En voulant expliquer ce qui nous rend heureux.se, nous avons tendance à nous connecter à l’ensemble des récits de société qui parlent du bonheur à un endroit, un moment et au sein d’un milieu donnés. En décrivant ce que nous pensons être les piliers de notre bonheur, nous restituons des discours que nous avons plus ou moins intégrés, sans forcément les avoir analysés. Nous sommes davantage les enfants de notre époque que de nos parents dit un proverbe chinois repris par l’historien français Marc Bloch. En fonction de notre milieu social et de notre âge, il existe une relative homogénéité dans les substrats du bonheur que nous évoquons.
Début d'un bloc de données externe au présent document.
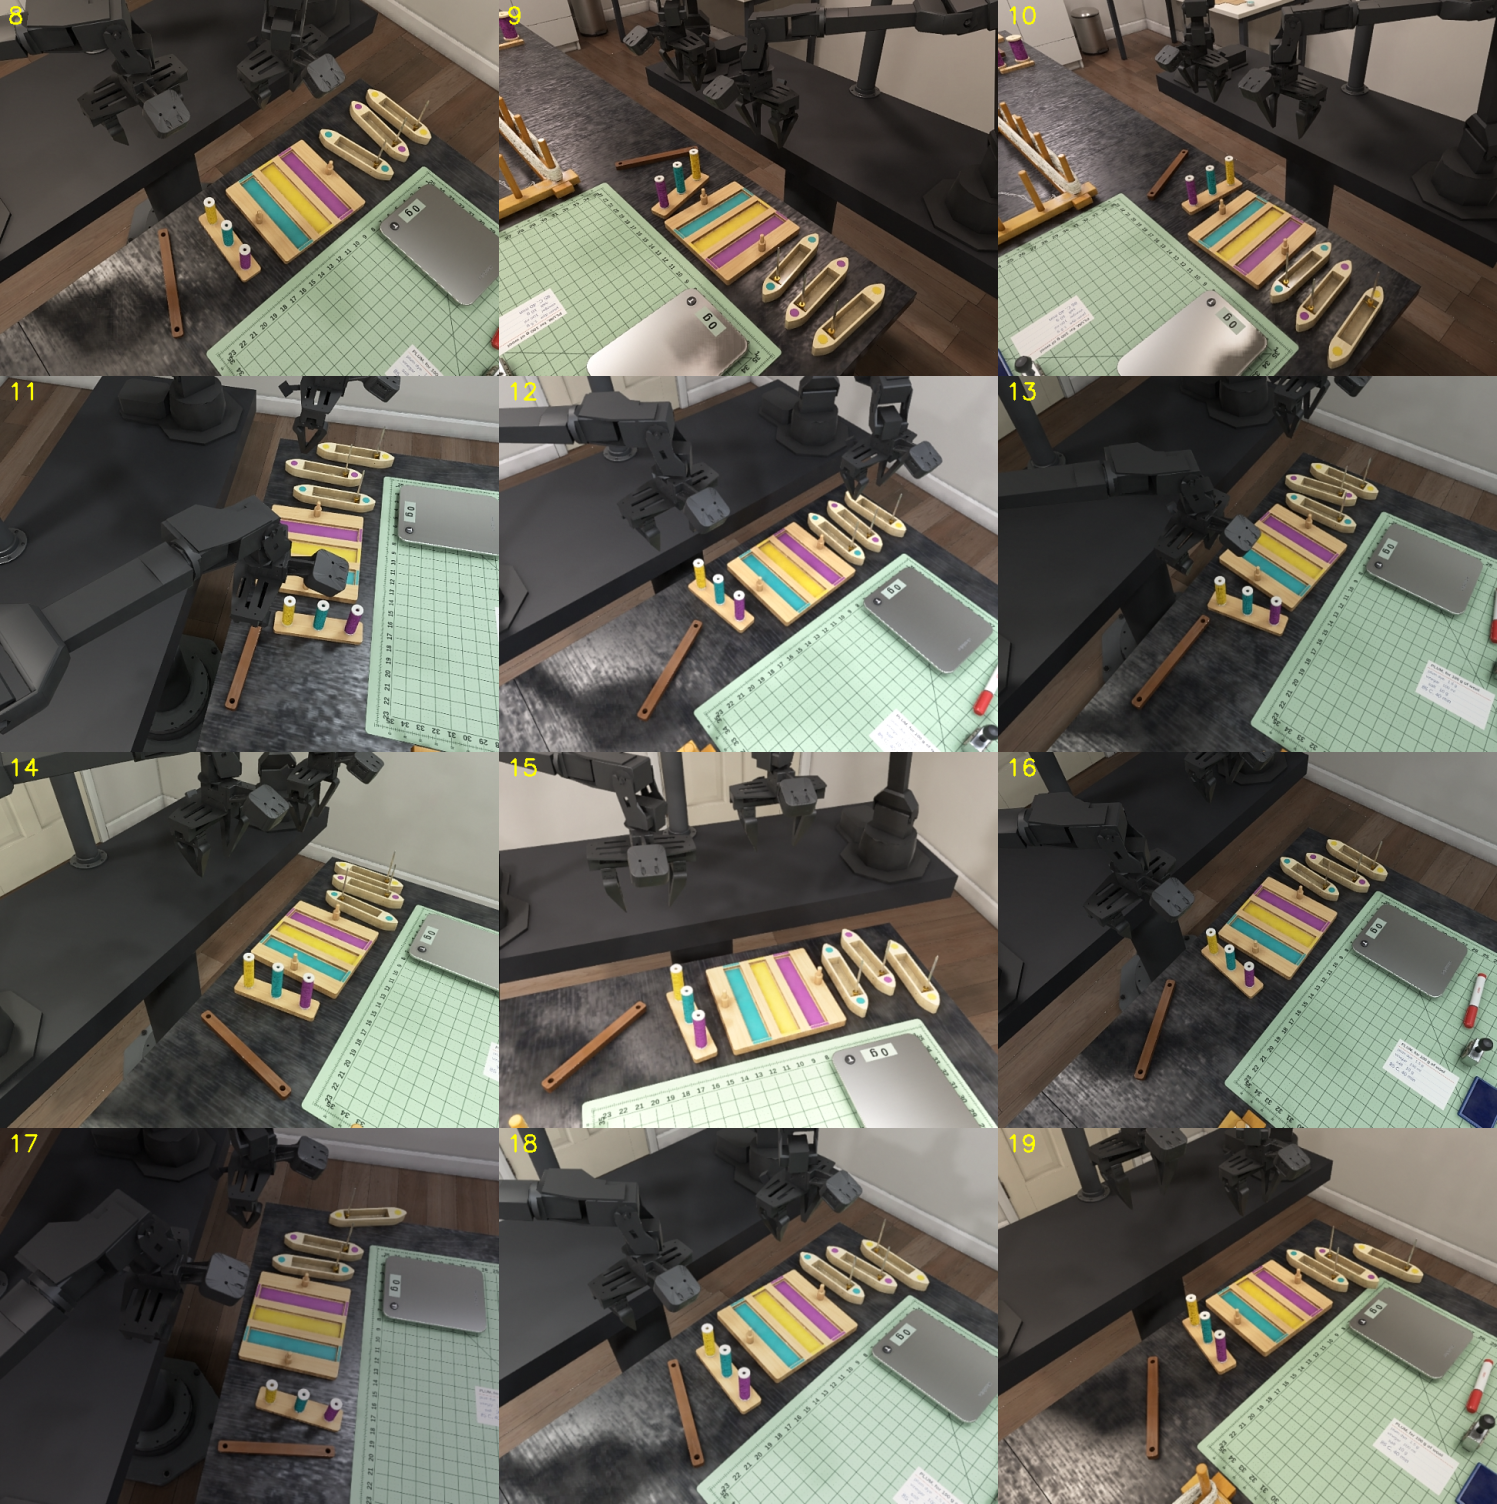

L’influence de la socialisation sous toutes ses formes est suffisamment forte pour que nous soyons les conducteurs d’un ensemble de récits collectifs.

Selon Georg Simmel, chaque époque est régie par ce qu’il appelle « un roi clandestin », qui dicte les règles des institutions et de l’imaginaire collectif. En observant l’évolution de notre quotidien, des langues, des mœurs, de l’Eglise ou du droit, le sociologue allemand nous apprend que « ces phénomènes apparaissent comme les produits et les fonctions d’un être impersonnel auquel les individus participent », un être impersonnel qu’il nomme le roi clandestin. De la même manière, chaque époque est régie par un « bonheur clandestin », un être à multiples facettes qui nous parle plus ou moins directement de ce qu’est et devrait être le bonheur. Il nous parle :

-par une voie directe, celle des récits évoquant explicitement le bonheur. Par exemple, «pour être heureux, il faut profiter de chaque instant »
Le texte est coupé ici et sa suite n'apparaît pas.